4. Perfect Prescription gets the kudos, but Playing with Fire is the Spacemen 3 LP that can deliver you furthest from your studio apartment on a shit-grey day. Lazy, sleepy, fuzzy and free.

5. I can’t think of a band that so deftly danced about that perfect point in the cosmos where Spacemen 3 and Black Sabbath meet as Dead Meadow did with Shivering King and Others.

Man, so many more…honorable mentions to Voice of the Seven Woods, Sun Araw, Twilight Circus, Monoshock, High Rise, Keiji Haino, Sonic Youth, DJ Shadow…..
5 Non-Canonical Faves
1. Tangerine Dream by Kalaidescope UK would probably sound pretty twee to heavy psych heads. But it’s a beautiful collection of genius psych-pop songs that walks the thread linking Barrett-era Floyd, Townshend and Ray Davies “character” studies, as well as The Byrds, Bee Gees and Zombies. “The Sky Children,” an 8-minute psych-folk-rock mantra, is worth the price of admission alone.

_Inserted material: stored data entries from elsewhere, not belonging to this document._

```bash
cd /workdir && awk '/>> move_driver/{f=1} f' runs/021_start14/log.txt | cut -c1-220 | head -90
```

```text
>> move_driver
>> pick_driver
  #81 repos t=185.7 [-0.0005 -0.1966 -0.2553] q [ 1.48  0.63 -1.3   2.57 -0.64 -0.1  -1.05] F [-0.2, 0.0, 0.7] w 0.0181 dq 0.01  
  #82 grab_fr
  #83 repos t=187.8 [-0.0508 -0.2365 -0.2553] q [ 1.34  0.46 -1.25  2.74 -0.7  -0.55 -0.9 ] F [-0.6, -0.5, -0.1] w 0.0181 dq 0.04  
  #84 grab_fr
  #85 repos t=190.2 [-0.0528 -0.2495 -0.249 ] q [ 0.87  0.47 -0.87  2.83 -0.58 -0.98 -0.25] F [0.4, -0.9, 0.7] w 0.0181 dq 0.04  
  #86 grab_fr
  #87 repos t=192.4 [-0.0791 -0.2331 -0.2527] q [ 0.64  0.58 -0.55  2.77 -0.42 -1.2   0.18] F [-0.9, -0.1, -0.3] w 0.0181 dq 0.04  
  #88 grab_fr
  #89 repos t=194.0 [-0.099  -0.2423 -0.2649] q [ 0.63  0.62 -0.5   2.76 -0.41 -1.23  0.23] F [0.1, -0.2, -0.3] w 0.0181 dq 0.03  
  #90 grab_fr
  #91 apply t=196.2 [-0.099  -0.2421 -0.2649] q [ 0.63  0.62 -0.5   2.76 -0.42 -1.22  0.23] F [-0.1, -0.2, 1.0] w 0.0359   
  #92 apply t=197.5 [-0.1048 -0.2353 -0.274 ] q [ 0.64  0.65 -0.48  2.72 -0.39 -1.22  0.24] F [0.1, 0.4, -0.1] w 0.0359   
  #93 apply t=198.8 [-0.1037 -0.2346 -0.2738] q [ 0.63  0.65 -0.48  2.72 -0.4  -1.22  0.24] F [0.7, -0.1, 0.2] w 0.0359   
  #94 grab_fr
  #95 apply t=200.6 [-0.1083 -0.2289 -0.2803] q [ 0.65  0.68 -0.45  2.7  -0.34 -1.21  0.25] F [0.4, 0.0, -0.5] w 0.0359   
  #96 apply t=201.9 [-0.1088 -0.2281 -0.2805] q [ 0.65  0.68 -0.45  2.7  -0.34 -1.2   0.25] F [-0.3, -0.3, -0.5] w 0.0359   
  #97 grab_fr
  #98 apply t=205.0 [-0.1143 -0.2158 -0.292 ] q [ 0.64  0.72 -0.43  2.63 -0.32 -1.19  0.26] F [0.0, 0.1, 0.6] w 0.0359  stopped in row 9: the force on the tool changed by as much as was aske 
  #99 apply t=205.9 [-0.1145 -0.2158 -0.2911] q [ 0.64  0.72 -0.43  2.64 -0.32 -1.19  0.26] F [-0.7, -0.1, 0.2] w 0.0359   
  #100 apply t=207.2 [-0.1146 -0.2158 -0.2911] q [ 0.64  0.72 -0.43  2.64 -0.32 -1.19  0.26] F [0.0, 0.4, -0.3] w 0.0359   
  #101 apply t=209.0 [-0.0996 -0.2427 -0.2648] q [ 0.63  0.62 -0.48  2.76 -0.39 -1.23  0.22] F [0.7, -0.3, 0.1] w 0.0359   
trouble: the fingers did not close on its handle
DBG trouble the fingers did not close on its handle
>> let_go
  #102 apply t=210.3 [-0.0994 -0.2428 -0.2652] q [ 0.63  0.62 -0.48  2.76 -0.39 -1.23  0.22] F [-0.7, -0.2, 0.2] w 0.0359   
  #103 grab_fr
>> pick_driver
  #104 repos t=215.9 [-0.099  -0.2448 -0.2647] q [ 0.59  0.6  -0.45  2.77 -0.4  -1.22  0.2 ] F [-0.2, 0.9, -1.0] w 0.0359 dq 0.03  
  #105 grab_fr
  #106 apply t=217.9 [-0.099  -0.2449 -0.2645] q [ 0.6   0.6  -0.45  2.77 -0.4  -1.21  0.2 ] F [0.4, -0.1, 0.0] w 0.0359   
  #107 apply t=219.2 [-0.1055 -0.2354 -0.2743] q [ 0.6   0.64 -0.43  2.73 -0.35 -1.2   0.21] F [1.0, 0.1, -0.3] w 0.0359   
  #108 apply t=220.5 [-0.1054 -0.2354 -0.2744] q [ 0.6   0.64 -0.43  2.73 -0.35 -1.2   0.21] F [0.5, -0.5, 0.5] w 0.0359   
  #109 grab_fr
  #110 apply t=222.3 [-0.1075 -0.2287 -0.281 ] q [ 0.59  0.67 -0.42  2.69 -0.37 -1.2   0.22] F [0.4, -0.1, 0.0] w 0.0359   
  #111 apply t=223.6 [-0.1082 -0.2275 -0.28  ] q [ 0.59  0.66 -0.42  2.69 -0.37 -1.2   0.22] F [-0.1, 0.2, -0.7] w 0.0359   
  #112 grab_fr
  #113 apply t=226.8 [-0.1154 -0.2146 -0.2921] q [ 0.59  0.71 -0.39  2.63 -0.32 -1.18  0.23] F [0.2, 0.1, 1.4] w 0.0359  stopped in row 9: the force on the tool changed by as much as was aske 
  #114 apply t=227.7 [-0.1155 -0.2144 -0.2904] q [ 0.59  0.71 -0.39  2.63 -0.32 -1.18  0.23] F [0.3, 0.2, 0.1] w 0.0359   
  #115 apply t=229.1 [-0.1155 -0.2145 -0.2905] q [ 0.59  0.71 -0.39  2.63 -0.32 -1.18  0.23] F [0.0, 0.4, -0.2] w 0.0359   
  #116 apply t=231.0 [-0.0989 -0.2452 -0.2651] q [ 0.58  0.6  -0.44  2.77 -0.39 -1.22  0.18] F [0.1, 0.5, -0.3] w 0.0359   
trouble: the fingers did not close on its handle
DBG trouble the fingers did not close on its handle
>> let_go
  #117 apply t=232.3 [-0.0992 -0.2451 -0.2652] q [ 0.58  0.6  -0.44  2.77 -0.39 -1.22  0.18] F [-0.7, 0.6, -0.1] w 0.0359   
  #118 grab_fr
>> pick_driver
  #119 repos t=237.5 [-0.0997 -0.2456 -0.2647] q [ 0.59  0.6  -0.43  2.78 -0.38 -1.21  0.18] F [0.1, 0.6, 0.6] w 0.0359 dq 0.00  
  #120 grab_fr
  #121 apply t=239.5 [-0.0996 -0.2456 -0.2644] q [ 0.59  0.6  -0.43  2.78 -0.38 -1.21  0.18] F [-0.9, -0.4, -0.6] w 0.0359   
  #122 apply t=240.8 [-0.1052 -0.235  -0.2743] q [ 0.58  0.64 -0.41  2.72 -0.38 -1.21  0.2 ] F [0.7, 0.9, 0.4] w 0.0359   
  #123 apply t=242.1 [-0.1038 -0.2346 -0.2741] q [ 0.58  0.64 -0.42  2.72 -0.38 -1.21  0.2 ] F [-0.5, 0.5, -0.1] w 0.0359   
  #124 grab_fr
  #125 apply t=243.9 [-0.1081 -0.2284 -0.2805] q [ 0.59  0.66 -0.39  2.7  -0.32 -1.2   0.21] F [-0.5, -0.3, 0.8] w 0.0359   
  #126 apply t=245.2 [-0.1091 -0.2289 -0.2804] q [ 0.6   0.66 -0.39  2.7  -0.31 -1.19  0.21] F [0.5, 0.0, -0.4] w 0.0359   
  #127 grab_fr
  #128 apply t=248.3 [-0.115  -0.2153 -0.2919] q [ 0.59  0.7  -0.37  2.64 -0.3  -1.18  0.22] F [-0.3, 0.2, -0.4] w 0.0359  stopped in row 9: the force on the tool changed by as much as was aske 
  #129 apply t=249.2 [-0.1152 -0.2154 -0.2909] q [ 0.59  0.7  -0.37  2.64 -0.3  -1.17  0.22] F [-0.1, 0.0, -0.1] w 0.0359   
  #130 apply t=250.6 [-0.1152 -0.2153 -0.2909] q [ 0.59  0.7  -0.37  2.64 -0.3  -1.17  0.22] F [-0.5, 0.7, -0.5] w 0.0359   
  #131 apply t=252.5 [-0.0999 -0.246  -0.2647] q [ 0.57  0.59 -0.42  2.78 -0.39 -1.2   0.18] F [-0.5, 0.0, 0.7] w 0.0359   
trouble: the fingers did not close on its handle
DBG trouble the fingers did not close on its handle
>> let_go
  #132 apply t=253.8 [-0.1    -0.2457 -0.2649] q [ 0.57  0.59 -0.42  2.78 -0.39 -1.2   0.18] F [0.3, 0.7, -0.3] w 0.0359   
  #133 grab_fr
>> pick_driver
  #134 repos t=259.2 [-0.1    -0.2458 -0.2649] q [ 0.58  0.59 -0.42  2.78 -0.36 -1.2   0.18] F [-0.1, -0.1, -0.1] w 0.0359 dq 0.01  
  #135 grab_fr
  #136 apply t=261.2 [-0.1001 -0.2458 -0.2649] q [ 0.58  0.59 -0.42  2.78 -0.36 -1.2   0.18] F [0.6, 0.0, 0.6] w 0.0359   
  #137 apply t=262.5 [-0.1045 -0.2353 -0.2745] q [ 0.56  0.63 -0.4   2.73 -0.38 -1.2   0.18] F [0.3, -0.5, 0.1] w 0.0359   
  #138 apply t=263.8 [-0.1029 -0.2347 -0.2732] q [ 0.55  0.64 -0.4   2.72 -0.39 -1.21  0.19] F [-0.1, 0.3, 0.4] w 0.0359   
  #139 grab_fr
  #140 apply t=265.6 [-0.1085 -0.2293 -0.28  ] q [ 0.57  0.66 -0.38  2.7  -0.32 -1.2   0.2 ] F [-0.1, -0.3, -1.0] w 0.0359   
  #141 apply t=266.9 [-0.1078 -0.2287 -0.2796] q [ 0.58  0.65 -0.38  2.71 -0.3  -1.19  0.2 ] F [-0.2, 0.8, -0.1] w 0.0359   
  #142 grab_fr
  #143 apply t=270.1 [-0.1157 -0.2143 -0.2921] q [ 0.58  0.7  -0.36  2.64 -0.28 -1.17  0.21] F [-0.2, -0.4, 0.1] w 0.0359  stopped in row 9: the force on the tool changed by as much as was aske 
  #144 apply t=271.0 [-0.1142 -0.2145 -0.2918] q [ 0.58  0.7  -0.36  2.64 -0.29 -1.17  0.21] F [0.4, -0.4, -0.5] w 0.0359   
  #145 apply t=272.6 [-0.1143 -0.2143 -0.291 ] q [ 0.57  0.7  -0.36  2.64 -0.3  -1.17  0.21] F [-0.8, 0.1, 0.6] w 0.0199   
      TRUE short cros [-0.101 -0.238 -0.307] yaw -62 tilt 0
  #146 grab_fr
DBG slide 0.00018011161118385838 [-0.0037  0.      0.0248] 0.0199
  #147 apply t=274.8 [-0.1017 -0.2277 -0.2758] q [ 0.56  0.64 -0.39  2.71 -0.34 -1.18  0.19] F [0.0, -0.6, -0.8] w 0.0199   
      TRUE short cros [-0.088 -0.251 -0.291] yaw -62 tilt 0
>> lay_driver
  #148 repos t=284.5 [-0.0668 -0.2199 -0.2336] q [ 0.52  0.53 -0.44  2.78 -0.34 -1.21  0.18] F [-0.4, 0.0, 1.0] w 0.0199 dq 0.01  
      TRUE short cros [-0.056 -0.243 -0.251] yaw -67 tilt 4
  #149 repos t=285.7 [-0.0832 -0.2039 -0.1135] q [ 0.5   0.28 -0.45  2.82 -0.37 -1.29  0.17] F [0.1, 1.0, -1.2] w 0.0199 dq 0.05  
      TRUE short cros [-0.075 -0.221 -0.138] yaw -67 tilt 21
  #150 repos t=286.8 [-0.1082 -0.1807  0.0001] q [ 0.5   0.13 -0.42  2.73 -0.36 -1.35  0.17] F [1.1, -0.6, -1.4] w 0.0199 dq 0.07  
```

2. Erkin Koray’s Elektronik Turkuler is the Godzilla and King Kong of Turkish/Anatolian psych, which is saying a lot given the ass-kicking work of fellow Turks 3 Hur El, Selda, Mogollar, Ersen. But this is heavy shit—funky, sexy, fragrant, spiritual. Like Zep, Jimi, and Pompelli-era Floyd made ancient and cast like bolts of lightning from the minarets.

3. Creme Soda’s Tricky Zingers was a fave of Greg Shaw, who knew a thing or two about subterranean psych. And it’s mighty strange to me that it’s remained as under the radar as it has. The songwriting is inspired, top-shelf shit and is consistently engaging for its ambitious embrace of varied musical styles. Imagine a mid-west garage version of Revolver or The Yardbirds’ Little Games and you start to get the picture.

4. Ghetto Music and Black Rhythm Happening by jazz trumpet player Eddie Gale are like more tune-based cousins to Pharoah Sanders’ Black Unity and Karma and the funky chant throw downs by Sun Ra and Art Ensemble of Chicago. It’s free, joyful, mournful, and fantastically rich with blow-the-house-down ecstatic jazz moves, folk guitar, and gorgeous girl vocals.

5. Gabor Szabo is one of favorite guitarists, bar none. And while more cynical Szabo cultists view his Jazz Raga, recorded in late ‘66, as a campy leap at the raga rock bandwagon, I still find it to be one of the most unique-sounding records of the period, and a genuine and inspired stab at east-west fusion.